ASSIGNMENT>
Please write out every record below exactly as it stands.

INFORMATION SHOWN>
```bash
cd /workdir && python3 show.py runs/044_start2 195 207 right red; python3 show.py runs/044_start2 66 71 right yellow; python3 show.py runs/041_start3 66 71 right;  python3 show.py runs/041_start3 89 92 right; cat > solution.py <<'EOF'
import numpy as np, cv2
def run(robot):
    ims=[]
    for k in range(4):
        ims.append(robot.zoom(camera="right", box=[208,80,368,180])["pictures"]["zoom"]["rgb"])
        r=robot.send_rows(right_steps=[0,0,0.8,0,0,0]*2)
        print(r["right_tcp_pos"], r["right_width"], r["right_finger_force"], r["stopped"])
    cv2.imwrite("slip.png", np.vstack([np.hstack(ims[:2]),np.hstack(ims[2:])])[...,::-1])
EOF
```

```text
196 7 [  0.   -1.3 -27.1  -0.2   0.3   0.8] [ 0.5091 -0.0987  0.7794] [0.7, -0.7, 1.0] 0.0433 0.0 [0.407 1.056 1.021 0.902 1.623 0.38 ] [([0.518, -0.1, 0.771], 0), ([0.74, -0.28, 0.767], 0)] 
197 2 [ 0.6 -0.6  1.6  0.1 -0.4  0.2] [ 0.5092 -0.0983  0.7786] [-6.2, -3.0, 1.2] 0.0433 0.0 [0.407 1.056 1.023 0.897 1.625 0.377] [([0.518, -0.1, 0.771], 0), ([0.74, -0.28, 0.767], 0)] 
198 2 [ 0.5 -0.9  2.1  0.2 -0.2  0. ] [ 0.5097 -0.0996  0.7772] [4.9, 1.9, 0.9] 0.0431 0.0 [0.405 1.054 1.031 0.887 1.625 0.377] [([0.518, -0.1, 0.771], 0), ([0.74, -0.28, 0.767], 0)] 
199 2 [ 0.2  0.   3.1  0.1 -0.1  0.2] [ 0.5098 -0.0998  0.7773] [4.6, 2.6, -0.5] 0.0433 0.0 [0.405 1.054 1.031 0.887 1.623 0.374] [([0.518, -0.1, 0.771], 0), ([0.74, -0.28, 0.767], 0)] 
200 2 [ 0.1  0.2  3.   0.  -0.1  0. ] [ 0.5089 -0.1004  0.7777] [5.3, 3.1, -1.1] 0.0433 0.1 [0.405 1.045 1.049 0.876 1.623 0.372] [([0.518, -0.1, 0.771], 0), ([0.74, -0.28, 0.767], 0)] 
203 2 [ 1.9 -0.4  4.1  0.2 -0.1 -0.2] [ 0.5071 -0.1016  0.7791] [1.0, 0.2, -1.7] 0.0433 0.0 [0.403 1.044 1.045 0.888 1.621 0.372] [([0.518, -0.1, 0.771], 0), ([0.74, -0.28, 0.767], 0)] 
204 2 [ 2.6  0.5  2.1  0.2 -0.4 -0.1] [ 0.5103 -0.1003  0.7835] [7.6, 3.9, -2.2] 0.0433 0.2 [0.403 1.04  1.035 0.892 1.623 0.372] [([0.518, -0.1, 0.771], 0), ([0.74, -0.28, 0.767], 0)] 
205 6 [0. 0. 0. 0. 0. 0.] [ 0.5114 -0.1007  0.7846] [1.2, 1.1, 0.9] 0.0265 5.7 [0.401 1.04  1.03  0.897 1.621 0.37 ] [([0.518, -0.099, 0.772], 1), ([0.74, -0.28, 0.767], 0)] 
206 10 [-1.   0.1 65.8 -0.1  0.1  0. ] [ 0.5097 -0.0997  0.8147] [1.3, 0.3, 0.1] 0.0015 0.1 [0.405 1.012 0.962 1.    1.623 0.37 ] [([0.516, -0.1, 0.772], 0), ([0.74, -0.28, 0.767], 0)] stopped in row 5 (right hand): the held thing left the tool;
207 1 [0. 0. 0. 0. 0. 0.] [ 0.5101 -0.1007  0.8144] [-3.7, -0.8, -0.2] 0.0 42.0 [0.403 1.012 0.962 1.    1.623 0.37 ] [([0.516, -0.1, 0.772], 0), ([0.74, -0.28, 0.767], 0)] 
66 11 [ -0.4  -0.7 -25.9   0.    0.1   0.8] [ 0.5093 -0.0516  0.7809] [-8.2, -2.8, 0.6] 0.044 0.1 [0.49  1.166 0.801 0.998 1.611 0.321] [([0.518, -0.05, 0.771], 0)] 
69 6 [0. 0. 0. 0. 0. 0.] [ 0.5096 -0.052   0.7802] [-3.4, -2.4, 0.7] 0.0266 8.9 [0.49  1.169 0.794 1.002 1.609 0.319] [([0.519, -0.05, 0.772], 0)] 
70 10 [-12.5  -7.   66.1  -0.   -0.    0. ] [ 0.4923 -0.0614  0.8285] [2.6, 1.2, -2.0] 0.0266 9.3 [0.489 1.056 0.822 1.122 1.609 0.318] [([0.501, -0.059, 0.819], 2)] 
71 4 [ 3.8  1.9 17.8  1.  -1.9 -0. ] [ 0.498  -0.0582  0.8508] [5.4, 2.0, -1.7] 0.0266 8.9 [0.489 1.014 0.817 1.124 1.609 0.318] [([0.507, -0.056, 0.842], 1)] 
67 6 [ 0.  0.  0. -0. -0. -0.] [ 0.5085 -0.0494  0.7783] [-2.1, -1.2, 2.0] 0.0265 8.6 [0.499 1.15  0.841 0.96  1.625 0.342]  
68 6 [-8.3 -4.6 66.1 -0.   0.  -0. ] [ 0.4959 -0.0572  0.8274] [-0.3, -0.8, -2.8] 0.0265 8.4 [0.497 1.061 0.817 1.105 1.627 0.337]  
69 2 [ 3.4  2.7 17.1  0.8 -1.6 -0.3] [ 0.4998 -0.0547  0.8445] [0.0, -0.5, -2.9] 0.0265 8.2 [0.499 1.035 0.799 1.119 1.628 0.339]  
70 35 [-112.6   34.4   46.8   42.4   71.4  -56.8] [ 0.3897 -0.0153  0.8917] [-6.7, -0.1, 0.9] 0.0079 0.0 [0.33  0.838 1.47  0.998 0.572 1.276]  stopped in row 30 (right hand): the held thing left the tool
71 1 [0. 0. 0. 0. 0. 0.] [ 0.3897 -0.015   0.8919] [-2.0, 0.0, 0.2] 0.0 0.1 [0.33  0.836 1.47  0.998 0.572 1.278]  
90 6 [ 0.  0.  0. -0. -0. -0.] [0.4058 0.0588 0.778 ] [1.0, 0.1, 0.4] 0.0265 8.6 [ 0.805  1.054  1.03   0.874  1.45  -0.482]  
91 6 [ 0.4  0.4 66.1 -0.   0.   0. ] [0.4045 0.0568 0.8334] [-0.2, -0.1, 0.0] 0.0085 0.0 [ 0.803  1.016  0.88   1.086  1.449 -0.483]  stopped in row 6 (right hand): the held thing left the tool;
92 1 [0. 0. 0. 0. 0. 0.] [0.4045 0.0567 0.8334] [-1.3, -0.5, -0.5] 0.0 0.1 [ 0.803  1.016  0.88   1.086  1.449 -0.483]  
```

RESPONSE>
```bash
cd /workdir && python3 show.py runs/044_start2 195 207 right red; python3 show.py runs/044_start2 66 71 right yellow; python3 show.py runs/041_start3 66 71 right;  python3 show.py runs/041_start3 89 92 right; cat > solution.py <<'EOF'
import numpy as np, cv2
def run(robot):
    ims=[]
    for k in range(4):
        ims.append(robot.zoom(camera="right", box=[208,80,368,180])["pictures"]["zoom"]["rgb"])
        r=robot.send_rows(right_steps=[0,0,0.8,0,0,0]*2)
        print(r["right_tcp_pos"], r["right_width"], r["right_finger_force"], r["stopped"])
    cv2.imwrite("slip.png", np.vstack([np.hstack(ims[:2]),np.hstack(ims[2:])])[...,::-1])
EOF
```

```text
196 7 [  0.   -1.3 -27.1  -0.2   0.3   0.8] [ 0.5091 -0.0987  0.7794] [0.7, -0.7, 1.0] 0.0433 0.0 [0.407 1.056 1.021 0.902 1.623 0.38 ] [([0.518, -0.1, 0.771], 0), ([0.74, -0.28, 0.767], 0)] 
197 2 [ 0.6 -0.6  1.6  0.1 -0.4  0.2] [ 0.5092 -0.0983  0.7786] [-6.2, -3.0, 1.2] 0.0433 0.0 [0.407 1.056 1.023 0.897 1.625 0.377] [([0.518, -0.1, 0.771], 0), ([0.74, -0.28, 0.767], 0)] 
198 2 [ 0.5 -0.9  2.1  0.2 -0.2  0. ] [ 0.5097 -0.0996  0.7772] [4.9, 1.9, 0.9] 0.0431 0.0 [0.405 1.054 1.031 0.887 1.625 0.377] [([0.518, -0.1, 0.771], 0), ([0.74, -0.28, 0.767], 0)] 
199 2 [ 0.2  0.   3.1  0.1 -0.1  0.2] [ 0.5098 -0.0998  0.7773] [4.6, 2.6, -0.5] 0.0433 0.0 [0.405 1.054 1.031 0.887 1.623 0.374] [([0.518, -0.1, 0.771], 0), ([0.74, -0.28, 0.767], 0)] 
200 2 [ 0.1  0.2  3.   0.  -0.1  0. ] [ 0.5089 -0.1004  0.7777] [5.3, 3.1, -1.1] 0.0433 0.1 [0.405 1.045 1.049 0.876 1.623 0.372] [([0.518, -0.1, 0.771], 0), ([0.74, -0.28, 0.767], 0)] 
203 2 [ 1.9 -0.4  4.1  0.2 -0.1 -0.2] [ 0.5071 -0.1016  0.7791] [1.0, 0.2, -1.7] 0.0433 0.0 [0.403 1.044 1.045 0.888 1.621 0.372] [([0.518, -0.1, 0.771], 0), ([0.74, -0.28, 0.767], 0)] 
204 2 [ 2.6  0.5  2.1  0.2 -0.4 -0.1] [ 0.5103 -0.1003  0.7835] [7.6, 3.9, -2.2] 0.0433 0.2 [0.403 1.04  1.035 0.892 1.623 0.372] [([0.518, -0.1, 0.771], 0), ([0.74, -0.28, 0.767], 0)] 
205 6 [0. 0. 0. 0. 0. 0.] [ 0.5114 -0.1007  0.7846] [1.2, 1.1, 0.9] 0.0265 5.7 [0.401 1.04  1.03  0.897 1.621 0.37 ] [([0.518, -0.099, 0.772], 1), ([0.74, -0.28, 0.767], 0)] 
206 10 [-1.   0.1 65.8 -0.1  0.1  0. ] [ 0.5097 -0.0997  0.8147] [1.3, 0.3, 0.1] 0.0015 0.1 [0.405 1.012 0.962 1.    1.623 0.37 ] [([0.516, -0.1, 0.772], 0), ([0.74, -0.28, 0.767], 0)] stopped in row 5 (right hand): the held thing left the tool;
207 1 [0. 0. 0. 0. 0. 0.] [ 0.5101 -0.1007  0.8144] [-3.7, -0.8, -0.2] 0.0 42.0 [0.403 1.012 0.962 1.    1.623 0.37 ] [([0.516, -0.1, 0.772], 0), ([0.74, -0.28, 0.767], 0)] 
66 11 [ -0.4  -0.7 -25.9   0.    0.1   0.8] [ 0.5093 -0.0516  0.7809] [-8.2, -2.8, 0.6] 0.044 0.1 [0.49  1.166 0.801 0.998 1.611 0.321] [([0.518, -0.05, 0.771], 0)] 
69 6 [0. 0. 0. 0. 0. 0.] [ 0.5096 -0.052   0.7802] [-3.4, -2.4, 0.7] 0.0266 8.9 [0.49  1.169 0.794 1.002 1.609 0.319] [([0.519, -0.05, 0.772], 0)] 
70 10 [-12.5  -7.   66.1  -0.   -0.    0. ] [ 0.4923 -0.0614  0.8285] [2.6, 1.2, -2.0] 0.0266 9.3 [0.489 1.056 0.822 1.122 1.609 0.318] [([0.501, -0.059, 0.819], 2)] 
71 4 [ 3.8  1.9 17.8  1.  -1.9 -0. ] [ 0.498  -0.0582  0.8508] [5.4, 2.0, -1.7] 0.0266 8.9 [0.489 1.014 0.817 1.124 1.609 0.318] [([0.507, -0.056, 0.842], 1)] 
67 6 [ 0.  0.  0. -0. -0. -0.] [ 0.5085 -0.0494  0.7783] [-2.1, -1.2, 2.0] 0.0265 8.6 [0.499 1.15  0.841 0.96  1.625 0.342]  
68 6 [-8.3 -4.6 66.1 -0.   0.  -0. ] [ 0.4959 -0.0572  0.8274] [-0.3, -0.8, -2.8] 0.0265 8.4 [0.497 1.061 0.817 1.105 1.627 0.337]  
69 2 [ 3.4  2.7 17.1  0.8 -1.6 -0.3] [ 0.4998 -0.0547  0.8445] [0.0, -0.5, -2.9] 0.0265 8.2 [0.499 1.035 0.799 1.119 1.628 0.339]  
70 35 [-112.6   34.4   46.8   42.4   71.4  -56.8] [ 0.3897 -0.0153  0.8917] [-6.7, -0.1, 0.9] 0.0079 0.0 [0.33  0.838 1.47  0.998 0.572 1.276]  stopped in row 30 (right hand): the held thing left the tool
71 1 [0. 0. 0. 0. 0. 0.] [ 0.3897 -0.015   0.8919] [-2.0, 0.0, 0.2] 0.0 0.1 [0.33  0.836 1.47  0.998 0.572 1.278]  
90 6 [ 0.  0.  0. -0. -0. -0.] [0.4058 0.0588 0.778 ] [1.0, 0.1, 0.4] 0.0265 8.6 [ 0.805  1.054  1.03   0.874  1.45  -0.482]  
91 6 [ 0.4  0.4 66.1 -0.   0.   0. ] [0.4045 0.0568 0.8334] [-0.2, -0.1, 0.0] 0.0085 0.0 [ 0.803  1.016  0.88   1.086  1.449 -0.483]  stopped in row 6 (right hand): the held thing left the tool;
92 1 [0. 0. 0. 0. 0. 0.] [0.4045 0.0567 0.8334] [-1.3, -0.5, -0.5] 0.0 0.1 [ 0.803  1.016  0.88   1.086  1.449 -0.483]  
```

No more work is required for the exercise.